Méthode excellente, et qui convient à cette époque-ci. Méthode expérimentale : et, malgré que nous en ayons, nous sommes dominés par les règles du positivisme scientifique. Puis nous avons une circonspecte méfiance à l’égard de ces nobles synthèses que les métaphysiciens de naguère bâtissaient ; et il fallait qu’entrât dedans, facilement ou non, la réalité : on l’y poussait. Or, quelques synthèses, sous la bousculade, se sont écroulées. Nous estimons les précautions méticuleuses de l’analyse ; au lieu de réunir les divers problèmes en un seul, nous éparpillerions plutôt les questions d’espèce.

Le danger serait alors de ne pas aboutir à une ample solution ; le danger n’est-il pas le scepticisme ?…

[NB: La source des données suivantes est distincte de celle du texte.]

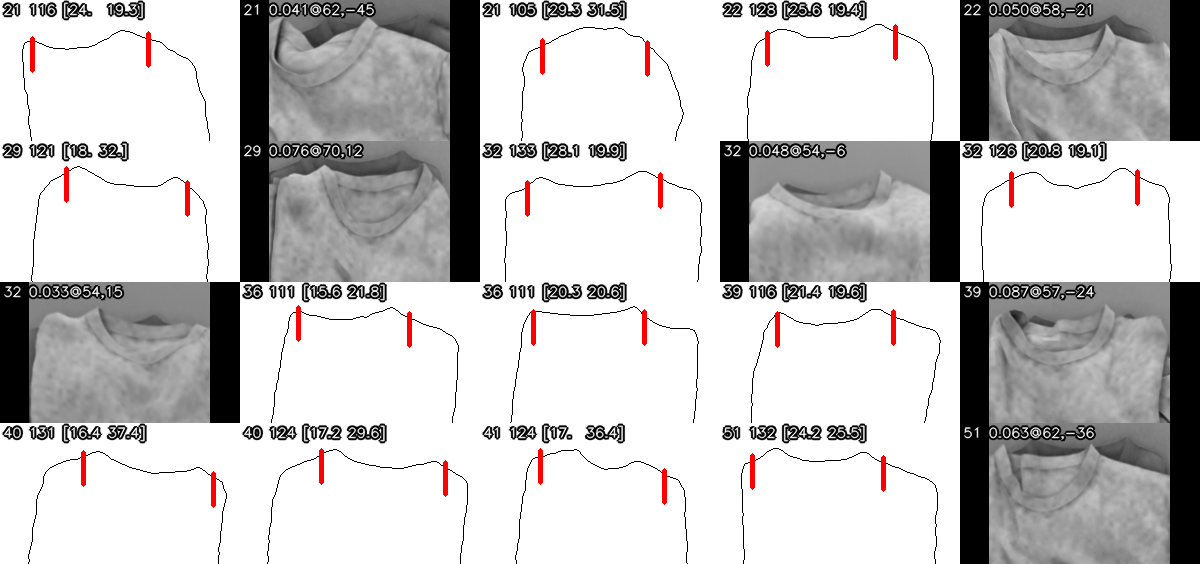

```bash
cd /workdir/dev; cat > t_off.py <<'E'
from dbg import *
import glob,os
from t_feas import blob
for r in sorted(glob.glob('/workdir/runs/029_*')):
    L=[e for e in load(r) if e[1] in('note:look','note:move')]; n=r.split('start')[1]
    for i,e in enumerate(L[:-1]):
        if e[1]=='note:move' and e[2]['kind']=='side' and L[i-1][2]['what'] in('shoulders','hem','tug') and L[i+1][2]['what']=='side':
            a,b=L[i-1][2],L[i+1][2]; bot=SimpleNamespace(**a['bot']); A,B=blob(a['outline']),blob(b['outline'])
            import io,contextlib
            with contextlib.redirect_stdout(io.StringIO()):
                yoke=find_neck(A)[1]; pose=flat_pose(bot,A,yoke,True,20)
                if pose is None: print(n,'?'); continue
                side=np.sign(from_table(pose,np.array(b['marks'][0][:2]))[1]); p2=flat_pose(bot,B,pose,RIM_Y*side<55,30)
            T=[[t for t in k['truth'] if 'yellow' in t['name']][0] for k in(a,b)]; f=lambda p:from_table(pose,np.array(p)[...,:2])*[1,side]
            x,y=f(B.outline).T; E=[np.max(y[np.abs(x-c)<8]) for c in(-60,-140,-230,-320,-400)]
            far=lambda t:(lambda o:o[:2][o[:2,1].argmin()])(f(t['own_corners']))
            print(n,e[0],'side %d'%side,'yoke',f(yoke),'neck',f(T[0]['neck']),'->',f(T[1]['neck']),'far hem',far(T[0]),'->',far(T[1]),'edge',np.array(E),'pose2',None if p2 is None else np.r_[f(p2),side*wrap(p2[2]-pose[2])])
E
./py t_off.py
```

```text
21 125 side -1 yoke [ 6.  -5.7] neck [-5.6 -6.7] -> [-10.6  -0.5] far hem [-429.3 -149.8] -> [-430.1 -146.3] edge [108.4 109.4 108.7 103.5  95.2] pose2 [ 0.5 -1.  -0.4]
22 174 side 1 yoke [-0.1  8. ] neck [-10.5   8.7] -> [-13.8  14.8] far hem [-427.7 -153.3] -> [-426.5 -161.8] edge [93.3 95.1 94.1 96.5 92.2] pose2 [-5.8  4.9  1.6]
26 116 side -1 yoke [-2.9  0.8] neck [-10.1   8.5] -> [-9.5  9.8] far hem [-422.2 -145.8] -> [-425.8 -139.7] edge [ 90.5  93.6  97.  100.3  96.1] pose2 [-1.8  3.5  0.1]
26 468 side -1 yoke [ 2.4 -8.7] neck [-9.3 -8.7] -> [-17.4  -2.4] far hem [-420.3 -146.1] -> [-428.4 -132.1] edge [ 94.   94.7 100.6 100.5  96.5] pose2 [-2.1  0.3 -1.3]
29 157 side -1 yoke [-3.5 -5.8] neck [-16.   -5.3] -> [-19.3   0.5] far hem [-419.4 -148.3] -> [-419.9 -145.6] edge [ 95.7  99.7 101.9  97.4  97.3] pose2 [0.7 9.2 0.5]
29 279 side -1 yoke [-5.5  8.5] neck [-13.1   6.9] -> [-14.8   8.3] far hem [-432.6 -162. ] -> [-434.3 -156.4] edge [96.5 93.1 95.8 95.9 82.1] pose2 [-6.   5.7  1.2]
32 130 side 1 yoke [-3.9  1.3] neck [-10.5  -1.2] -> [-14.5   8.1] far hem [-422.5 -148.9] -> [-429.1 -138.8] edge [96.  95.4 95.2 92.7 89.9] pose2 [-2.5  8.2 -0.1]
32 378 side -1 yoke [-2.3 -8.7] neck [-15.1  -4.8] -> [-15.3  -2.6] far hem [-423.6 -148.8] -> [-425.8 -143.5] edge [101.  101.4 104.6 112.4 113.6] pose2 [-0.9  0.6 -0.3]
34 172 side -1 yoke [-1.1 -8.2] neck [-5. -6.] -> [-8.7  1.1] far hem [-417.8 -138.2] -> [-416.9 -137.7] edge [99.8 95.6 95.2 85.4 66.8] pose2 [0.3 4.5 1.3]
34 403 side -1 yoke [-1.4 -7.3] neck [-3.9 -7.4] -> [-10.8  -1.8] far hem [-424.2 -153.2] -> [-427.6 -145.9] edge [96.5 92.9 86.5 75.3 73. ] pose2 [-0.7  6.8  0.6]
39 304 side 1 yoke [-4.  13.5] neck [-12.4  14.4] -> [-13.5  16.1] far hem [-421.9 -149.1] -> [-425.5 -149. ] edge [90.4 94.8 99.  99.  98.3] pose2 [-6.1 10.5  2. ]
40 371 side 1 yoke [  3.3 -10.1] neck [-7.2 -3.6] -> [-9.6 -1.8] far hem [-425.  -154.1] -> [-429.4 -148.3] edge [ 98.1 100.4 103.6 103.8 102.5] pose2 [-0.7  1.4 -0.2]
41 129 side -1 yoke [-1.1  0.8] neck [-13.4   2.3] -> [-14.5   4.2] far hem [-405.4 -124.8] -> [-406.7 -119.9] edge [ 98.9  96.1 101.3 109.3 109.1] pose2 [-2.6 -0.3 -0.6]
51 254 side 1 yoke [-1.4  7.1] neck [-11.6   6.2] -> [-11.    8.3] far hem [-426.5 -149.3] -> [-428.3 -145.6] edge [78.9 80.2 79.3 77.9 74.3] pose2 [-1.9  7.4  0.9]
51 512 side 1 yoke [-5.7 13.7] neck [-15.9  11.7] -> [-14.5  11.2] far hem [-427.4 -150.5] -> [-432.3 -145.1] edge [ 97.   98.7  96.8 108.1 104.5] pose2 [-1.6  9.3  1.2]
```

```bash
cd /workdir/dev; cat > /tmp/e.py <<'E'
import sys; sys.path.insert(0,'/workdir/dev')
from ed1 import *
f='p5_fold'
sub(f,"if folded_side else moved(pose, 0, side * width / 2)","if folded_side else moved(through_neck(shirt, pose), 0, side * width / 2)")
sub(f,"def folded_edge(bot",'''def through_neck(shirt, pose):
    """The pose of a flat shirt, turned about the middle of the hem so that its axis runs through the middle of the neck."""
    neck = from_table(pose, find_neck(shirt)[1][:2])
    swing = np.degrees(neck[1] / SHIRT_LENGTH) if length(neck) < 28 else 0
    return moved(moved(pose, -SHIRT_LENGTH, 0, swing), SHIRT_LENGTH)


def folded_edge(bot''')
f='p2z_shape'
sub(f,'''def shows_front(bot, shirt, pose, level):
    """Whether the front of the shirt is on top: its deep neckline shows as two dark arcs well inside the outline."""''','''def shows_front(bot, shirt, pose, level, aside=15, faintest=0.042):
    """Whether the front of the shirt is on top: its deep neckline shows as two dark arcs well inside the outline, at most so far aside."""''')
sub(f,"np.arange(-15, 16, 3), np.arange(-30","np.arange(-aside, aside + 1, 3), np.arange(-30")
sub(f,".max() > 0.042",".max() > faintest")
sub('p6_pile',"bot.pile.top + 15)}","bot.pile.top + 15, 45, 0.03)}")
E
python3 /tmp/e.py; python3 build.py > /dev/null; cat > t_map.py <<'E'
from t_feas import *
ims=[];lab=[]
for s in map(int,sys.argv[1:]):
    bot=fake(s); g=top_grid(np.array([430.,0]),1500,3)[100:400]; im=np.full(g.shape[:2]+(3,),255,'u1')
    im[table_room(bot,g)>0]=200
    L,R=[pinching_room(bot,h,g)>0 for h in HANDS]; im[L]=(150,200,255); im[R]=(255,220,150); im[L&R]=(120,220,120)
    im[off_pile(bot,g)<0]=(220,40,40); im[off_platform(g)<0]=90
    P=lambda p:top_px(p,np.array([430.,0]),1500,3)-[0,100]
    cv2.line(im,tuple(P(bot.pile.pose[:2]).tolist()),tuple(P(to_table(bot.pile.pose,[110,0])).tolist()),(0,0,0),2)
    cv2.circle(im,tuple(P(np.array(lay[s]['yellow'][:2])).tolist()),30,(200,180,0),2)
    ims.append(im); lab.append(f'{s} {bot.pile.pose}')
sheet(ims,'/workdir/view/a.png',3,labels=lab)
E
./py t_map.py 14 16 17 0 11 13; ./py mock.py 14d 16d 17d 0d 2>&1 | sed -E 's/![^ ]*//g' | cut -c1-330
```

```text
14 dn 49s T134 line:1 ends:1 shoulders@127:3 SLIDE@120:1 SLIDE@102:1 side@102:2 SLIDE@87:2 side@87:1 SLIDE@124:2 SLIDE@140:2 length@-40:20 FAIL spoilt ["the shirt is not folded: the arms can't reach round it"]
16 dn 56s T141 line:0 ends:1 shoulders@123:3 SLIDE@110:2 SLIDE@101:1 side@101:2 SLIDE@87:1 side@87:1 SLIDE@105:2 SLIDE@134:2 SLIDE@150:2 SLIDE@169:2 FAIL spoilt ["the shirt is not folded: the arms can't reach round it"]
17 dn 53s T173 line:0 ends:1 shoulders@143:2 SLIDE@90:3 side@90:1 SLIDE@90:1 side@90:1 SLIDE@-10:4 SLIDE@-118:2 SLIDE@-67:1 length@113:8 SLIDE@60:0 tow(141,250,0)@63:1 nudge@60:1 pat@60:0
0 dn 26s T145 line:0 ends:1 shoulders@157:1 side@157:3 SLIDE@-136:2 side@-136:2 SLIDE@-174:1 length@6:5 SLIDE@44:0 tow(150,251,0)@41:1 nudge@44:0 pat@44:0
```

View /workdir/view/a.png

On méconnaît le scepticisme !… C’est, je l’avoue, un peu sa faute. Il a, quelquefois, des façons désagréables ; et il a, trop aisément, de mauvaises relations : il se lie, par exemple, sans vergogne avec les théories les plus détestables. Mais le dogmatisme n’est pas toujours mieux avisé. En définitive, depuis que le monde est monde, quelle doctrine fut assez prudente pour ne se compromettre jamais ? On a tort si, à cause de fâcheux sceptiques, on dénigre tout scepticisme. Royer-Collard, quand il a dit qu’ « on ne fait point au scepticisme sa part, » a dit une drôle de chose, et absurde, si je ne me trompe. Tout la travail de la science, tout l’effort de la pensée et toute l’activité de la vie consistent à faire au scepticisme sa part. Dans l’histoire de l’humanité comme dans la modique histoire de chacun de nous, la lente conquête d’une vérité recule la frontière où notre doute est le voisin de notre certitude. Il ne s’agit pas de supprimer notre doute, mais de le borner. Les dogmatistes les plus intempérans ne s’engagent pas à nous révéler tout ; ils nous disent, dès qu’ils nous ont menés un peu loin : — Le reste ne vous regarde pas.

Un scepticisme judicieux n’est que discernement et loyauté. L’Écriture a signalé comme diabolique l’offre de la science universelle.